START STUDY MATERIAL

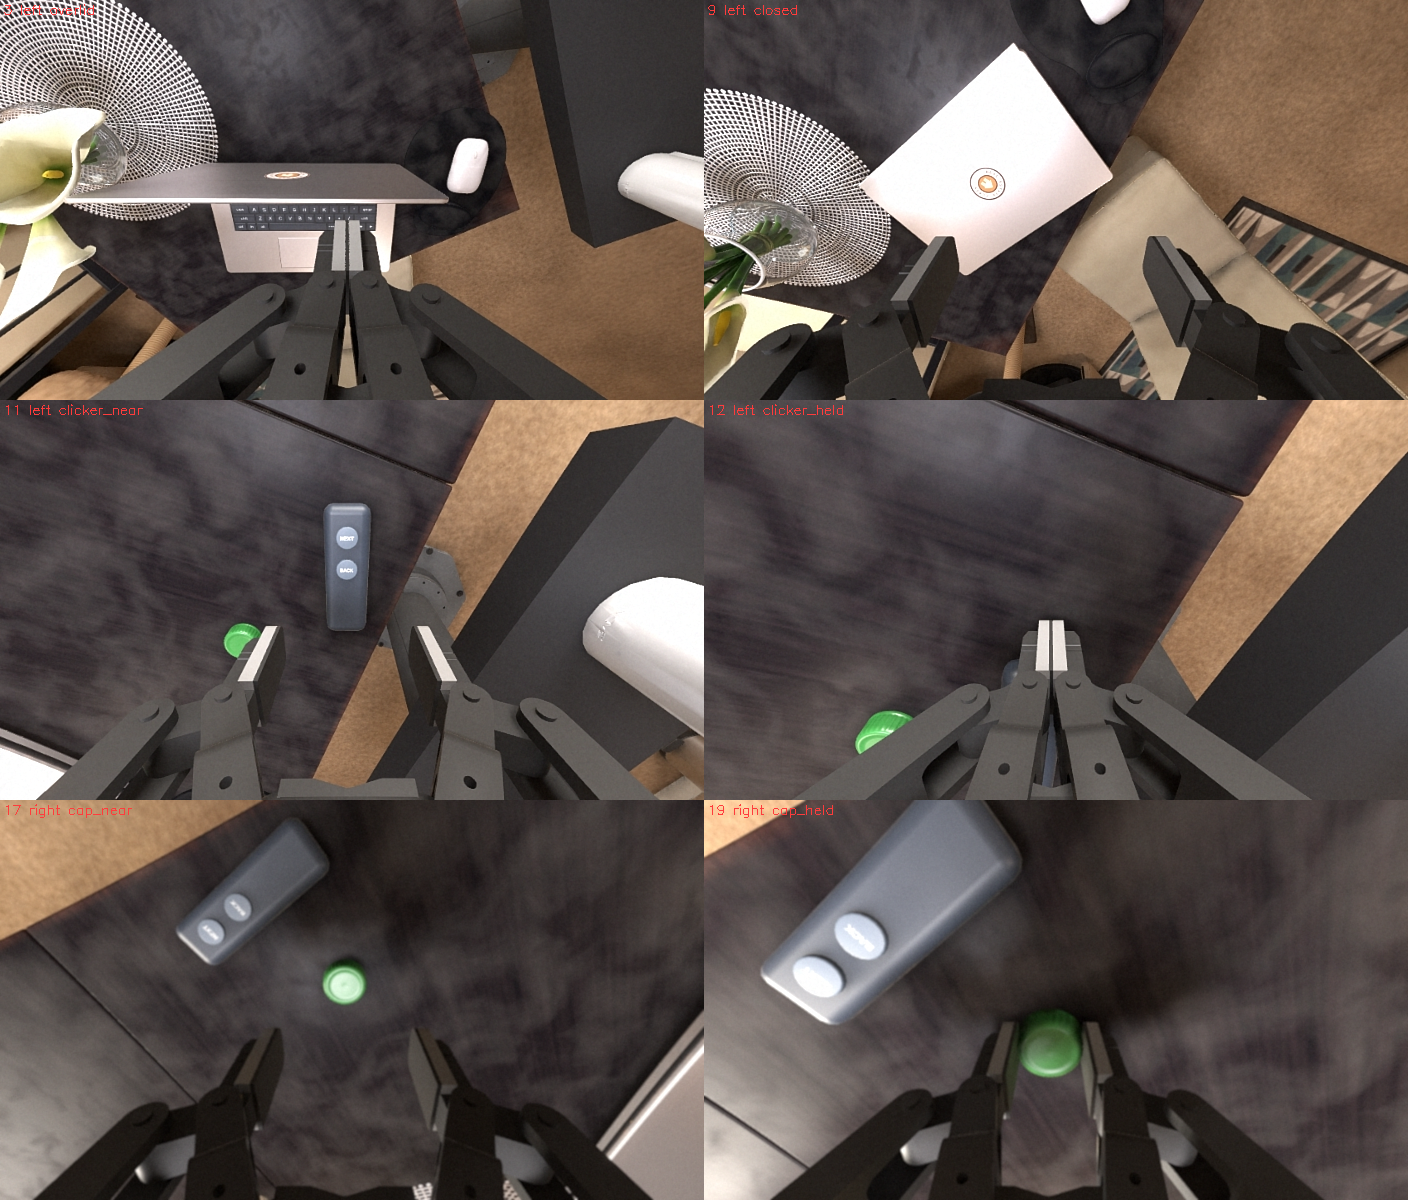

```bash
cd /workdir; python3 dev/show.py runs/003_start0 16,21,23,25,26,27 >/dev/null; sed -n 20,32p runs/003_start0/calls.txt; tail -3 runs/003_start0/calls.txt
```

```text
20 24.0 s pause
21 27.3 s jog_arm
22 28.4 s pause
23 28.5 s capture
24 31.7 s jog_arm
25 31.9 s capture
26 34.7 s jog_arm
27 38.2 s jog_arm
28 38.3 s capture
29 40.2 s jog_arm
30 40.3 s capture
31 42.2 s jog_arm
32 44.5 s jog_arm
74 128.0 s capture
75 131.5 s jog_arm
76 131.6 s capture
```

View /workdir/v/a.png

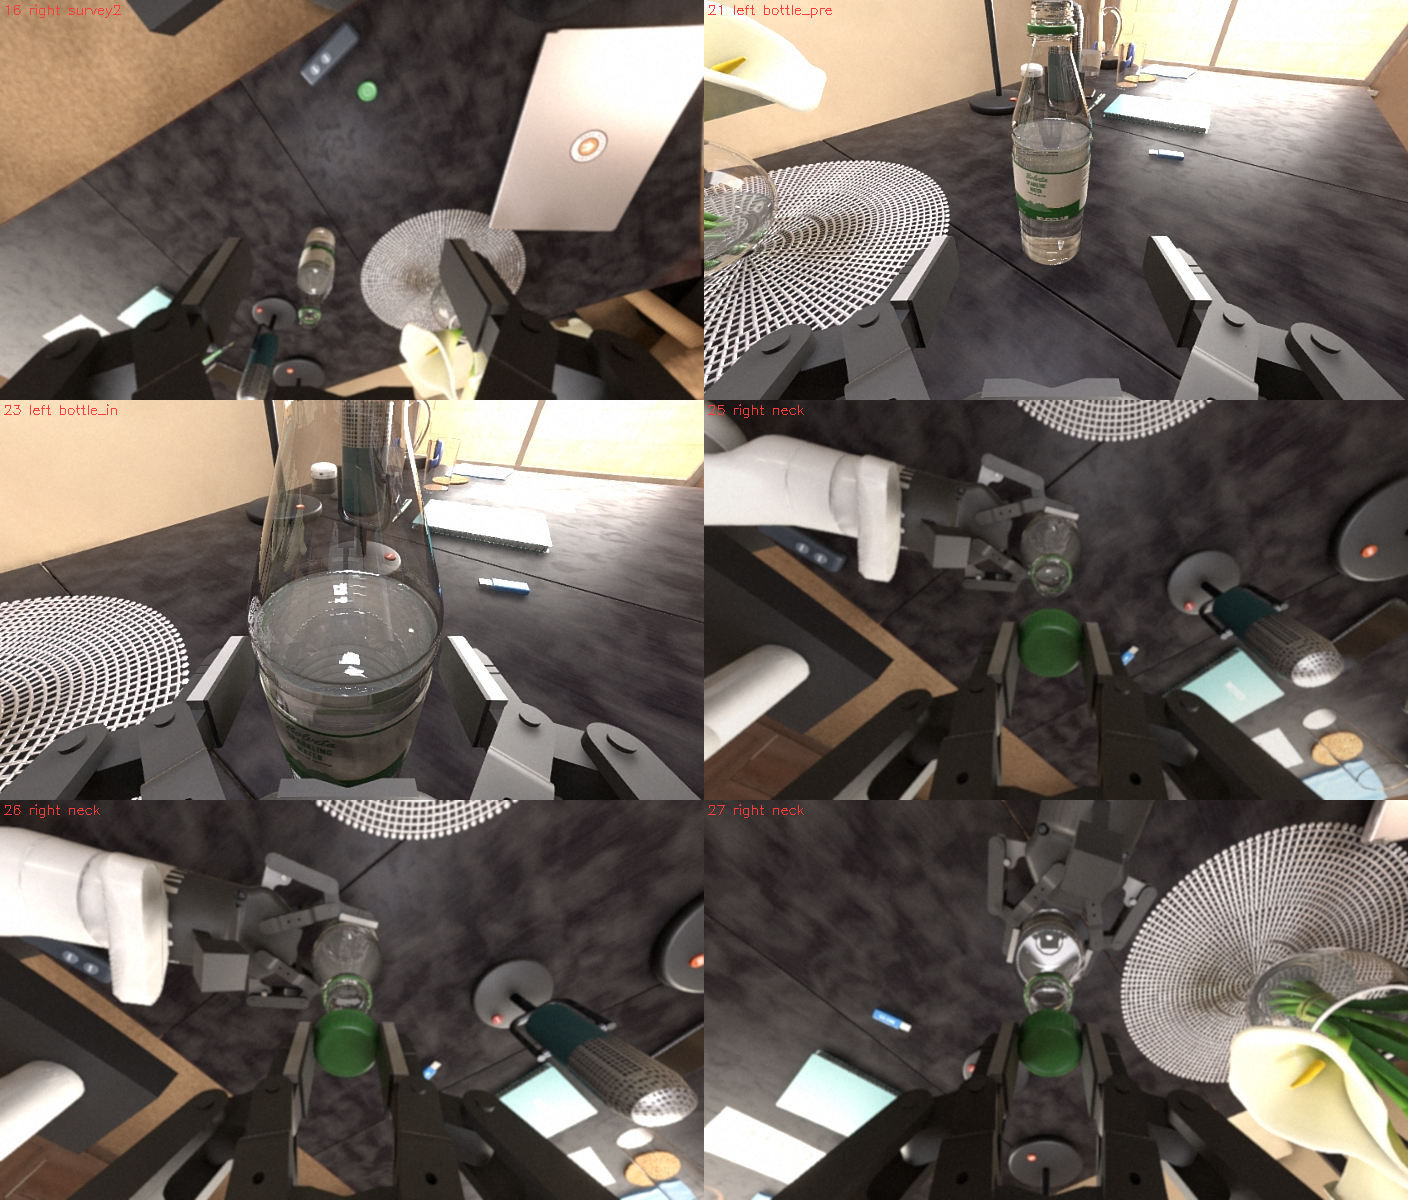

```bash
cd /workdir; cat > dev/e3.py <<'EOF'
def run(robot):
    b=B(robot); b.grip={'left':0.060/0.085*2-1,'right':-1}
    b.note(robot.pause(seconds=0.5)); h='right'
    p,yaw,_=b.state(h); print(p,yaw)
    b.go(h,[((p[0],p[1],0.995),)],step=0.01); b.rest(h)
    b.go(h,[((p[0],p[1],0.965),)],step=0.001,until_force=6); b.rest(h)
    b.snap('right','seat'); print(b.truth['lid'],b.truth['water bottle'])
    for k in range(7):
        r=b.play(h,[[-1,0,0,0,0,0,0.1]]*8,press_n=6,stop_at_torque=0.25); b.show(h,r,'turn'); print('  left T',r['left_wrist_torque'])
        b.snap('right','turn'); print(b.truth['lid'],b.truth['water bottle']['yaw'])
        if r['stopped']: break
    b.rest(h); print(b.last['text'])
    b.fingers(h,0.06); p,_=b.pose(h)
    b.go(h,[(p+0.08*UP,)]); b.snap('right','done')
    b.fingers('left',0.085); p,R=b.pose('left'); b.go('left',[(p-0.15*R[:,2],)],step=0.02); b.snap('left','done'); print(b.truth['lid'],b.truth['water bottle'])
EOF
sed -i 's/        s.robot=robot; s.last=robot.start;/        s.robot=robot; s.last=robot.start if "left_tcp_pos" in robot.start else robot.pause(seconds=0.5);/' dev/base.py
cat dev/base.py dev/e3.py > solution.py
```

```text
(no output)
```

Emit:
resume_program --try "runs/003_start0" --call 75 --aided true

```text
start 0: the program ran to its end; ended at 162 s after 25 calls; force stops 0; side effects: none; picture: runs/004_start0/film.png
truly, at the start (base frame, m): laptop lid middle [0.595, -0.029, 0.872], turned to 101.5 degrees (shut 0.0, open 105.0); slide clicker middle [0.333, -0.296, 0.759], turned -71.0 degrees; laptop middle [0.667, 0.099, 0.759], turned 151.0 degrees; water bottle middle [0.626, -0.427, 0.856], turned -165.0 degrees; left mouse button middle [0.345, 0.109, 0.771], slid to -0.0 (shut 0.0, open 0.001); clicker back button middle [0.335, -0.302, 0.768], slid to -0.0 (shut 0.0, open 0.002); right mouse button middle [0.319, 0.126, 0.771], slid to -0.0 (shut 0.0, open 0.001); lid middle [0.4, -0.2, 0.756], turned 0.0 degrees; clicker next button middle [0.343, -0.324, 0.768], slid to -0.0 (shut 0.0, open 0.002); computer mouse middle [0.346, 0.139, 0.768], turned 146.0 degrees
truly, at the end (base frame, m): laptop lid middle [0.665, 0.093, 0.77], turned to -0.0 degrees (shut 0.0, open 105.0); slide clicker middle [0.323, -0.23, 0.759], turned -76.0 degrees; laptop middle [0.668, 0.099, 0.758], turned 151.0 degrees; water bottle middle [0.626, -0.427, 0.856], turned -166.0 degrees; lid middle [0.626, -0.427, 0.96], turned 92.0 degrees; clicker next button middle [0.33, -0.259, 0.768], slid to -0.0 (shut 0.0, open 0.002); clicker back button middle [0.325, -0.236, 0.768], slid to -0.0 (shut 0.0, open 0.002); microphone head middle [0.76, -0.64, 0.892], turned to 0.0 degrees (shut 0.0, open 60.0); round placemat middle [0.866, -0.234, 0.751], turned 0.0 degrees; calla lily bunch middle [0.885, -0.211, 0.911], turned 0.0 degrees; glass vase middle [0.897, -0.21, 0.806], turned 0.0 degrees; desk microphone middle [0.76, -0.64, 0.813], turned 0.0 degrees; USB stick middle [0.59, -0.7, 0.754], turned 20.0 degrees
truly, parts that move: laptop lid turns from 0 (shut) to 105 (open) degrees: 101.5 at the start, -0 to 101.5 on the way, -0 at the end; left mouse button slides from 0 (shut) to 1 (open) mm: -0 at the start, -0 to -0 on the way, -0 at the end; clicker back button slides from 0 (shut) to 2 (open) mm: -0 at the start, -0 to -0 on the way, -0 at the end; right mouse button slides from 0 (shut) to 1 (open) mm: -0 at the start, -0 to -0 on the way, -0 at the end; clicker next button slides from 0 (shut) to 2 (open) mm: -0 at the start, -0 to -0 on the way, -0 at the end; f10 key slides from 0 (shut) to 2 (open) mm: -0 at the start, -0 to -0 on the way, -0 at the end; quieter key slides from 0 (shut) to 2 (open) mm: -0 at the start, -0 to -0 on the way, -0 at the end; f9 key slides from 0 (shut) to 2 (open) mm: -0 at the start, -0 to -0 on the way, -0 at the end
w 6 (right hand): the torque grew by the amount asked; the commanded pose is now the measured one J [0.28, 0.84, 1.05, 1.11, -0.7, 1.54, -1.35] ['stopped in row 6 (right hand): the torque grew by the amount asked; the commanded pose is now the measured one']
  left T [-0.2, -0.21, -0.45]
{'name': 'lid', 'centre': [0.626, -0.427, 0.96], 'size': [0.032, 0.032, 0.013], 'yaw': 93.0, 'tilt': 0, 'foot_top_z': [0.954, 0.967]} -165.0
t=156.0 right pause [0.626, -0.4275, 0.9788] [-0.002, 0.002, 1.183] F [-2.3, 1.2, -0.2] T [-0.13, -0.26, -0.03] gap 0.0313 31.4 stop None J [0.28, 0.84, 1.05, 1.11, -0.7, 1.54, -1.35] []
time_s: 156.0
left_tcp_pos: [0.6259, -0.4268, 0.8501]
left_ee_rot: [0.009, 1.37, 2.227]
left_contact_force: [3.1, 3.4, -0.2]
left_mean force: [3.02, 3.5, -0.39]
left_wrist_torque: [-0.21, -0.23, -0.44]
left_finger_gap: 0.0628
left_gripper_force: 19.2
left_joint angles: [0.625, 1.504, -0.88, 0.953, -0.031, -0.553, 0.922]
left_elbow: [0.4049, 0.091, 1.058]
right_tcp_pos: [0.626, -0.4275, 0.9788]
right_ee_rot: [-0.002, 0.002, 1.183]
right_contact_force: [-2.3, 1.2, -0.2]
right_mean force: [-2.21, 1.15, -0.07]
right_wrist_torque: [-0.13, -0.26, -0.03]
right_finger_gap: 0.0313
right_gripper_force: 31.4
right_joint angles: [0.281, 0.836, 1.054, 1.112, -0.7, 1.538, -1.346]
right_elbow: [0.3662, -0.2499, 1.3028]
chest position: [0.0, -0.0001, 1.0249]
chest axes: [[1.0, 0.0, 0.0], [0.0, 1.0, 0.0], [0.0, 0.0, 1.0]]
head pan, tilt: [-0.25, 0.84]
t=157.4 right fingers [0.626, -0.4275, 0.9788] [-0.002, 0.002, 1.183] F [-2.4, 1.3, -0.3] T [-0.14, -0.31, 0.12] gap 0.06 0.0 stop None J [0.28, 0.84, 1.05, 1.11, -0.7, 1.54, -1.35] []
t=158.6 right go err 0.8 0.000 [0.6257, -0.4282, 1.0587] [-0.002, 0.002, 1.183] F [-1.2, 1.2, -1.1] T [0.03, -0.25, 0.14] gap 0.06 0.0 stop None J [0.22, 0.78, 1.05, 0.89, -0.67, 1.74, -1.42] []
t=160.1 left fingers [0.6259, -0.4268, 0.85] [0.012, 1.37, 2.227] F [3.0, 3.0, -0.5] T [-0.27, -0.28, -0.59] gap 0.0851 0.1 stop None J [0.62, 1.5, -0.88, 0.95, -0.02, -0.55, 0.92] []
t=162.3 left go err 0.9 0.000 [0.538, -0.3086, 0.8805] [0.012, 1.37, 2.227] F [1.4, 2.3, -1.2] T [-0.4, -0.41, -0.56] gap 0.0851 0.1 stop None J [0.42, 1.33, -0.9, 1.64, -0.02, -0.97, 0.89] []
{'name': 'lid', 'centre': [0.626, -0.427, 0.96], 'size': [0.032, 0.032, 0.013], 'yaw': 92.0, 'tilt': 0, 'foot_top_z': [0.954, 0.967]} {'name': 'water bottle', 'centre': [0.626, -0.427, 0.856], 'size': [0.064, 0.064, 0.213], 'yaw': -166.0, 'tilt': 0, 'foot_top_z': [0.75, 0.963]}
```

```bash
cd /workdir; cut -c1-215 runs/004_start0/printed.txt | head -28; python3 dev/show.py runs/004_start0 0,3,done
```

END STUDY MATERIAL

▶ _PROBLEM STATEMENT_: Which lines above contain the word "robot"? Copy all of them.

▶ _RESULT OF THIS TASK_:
def run(robot):
    b=B(robot); b.grip={'left':0.060/0.085*2-1,'right':-1}
    b.note(robot.pause(seconds=0.5)); h='right'
sed -i 's/        s.robot=robot; s.last=robot.start;/        s.robot=robot; s.last=robot.start if "left_tcp_pos" in robot.start else robot.pause(seconds=0.5);/' dev/base.py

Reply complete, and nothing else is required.